The key to effective discipline is a proper parental attitude. Breaking it down, it’s one-third proper body language (as opposed to what the parent-babblers advise, stand up straight and tall when addressing a child), one-third proper speech (when giving instructions, use the fewest words possible and preface them with authoritative phrases such as “It’s now time for you to….” and “You need to….”), and one-third refusing to engage in non-productive back-and-forth (arguments).
To be more specific with regards to the latter, do not explain your reason for giving a child an instruction. The lack of explanation provokes the universal invitation to battle: “Why?” There is one proper response to that invitation: “Because I said so.” That very time-honored phrase is nothing more than an affirmation of the legitimacy of the parent’s authority. After delivering that affirmation, walk away. Do not hover over a child, waiting for her to begin complying. That is sure to draw resistance. If one is in a situation where walking away is impossible, then turn away and pay attention to something else.
My finding is that the proper parental attitude described above, which identifies the parent as the Alpha in the relationship, minimizes discipline problems. They quickly become small potatoes. Consequences may sometimes be necessary, but two facts are pertinent to this discussion:
1. Without an authoritative attitude on the part of the parent in question, no consequence will work for long.

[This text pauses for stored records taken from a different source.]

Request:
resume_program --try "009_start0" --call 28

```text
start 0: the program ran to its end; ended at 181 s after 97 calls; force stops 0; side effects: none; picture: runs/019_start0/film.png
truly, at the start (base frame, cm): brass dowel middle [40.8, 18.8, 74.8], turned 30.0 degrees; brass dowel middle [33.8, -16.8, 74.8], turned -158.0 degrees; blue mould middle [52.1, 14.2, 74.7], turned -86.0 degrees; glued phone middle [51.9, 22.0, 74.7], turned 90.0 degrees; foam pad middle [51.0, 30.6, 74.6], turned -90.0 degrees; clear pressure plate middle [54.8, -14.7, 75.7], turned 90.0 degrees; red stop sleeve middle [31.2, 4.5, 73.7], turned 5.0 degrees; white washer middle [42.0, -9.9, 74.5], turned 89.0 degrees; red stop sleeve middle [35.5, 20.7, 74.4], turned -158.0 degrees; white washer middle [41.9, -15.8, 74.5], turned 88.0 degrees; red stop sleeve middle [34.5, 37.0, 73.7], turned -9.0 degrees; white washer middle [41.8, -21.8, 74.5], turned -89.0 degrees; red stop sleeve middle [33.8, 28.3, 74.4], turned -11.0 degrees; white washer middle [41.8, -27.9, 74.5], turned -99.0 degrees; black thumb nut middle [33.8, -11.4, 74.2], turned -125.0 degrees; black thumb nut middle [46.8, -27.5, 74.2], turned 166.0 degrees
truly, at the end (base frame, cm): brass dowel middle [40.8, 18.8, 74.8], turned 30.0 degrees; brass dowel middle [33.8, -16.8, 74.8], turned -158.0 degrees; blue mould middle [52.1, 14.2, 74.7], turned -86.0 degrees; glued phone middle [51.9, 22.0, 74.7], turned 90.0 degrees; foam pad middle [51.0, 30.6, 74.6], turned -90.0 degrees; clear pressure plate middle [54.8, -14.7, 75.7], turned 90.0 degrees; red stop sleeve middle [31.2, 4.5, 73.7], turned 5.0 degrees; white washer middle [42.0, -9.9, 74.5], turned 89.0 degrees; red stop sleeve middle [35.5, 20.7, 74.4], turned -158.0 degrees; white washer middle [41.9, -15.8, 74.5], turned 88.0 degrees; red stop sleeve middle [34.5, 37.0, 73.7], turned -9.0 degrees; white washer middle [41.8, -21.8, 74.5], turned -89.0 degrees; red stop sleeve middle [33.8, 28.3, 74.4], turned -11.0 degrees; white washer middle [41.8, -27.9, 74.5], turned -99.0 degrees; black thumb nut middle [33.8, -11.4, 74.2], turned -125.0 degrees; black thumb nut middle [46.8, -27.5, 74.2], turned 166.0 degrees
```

2. With that authoritative attitude, consequences are rarely necessary.
In the life of nearly every child who is a major behavior problem in the home there is at least one adult who has no problems with the child at all. That is proof that the problem is not located “inside” the child in the form of biochemical imbalances and other equally spurious fictions. It also proves that the child is not the problem.
So, to parents like yourselves, I advise: Find that person and watch him or her. You’ll save yourself a lot of money that you might eventually spend on therapy.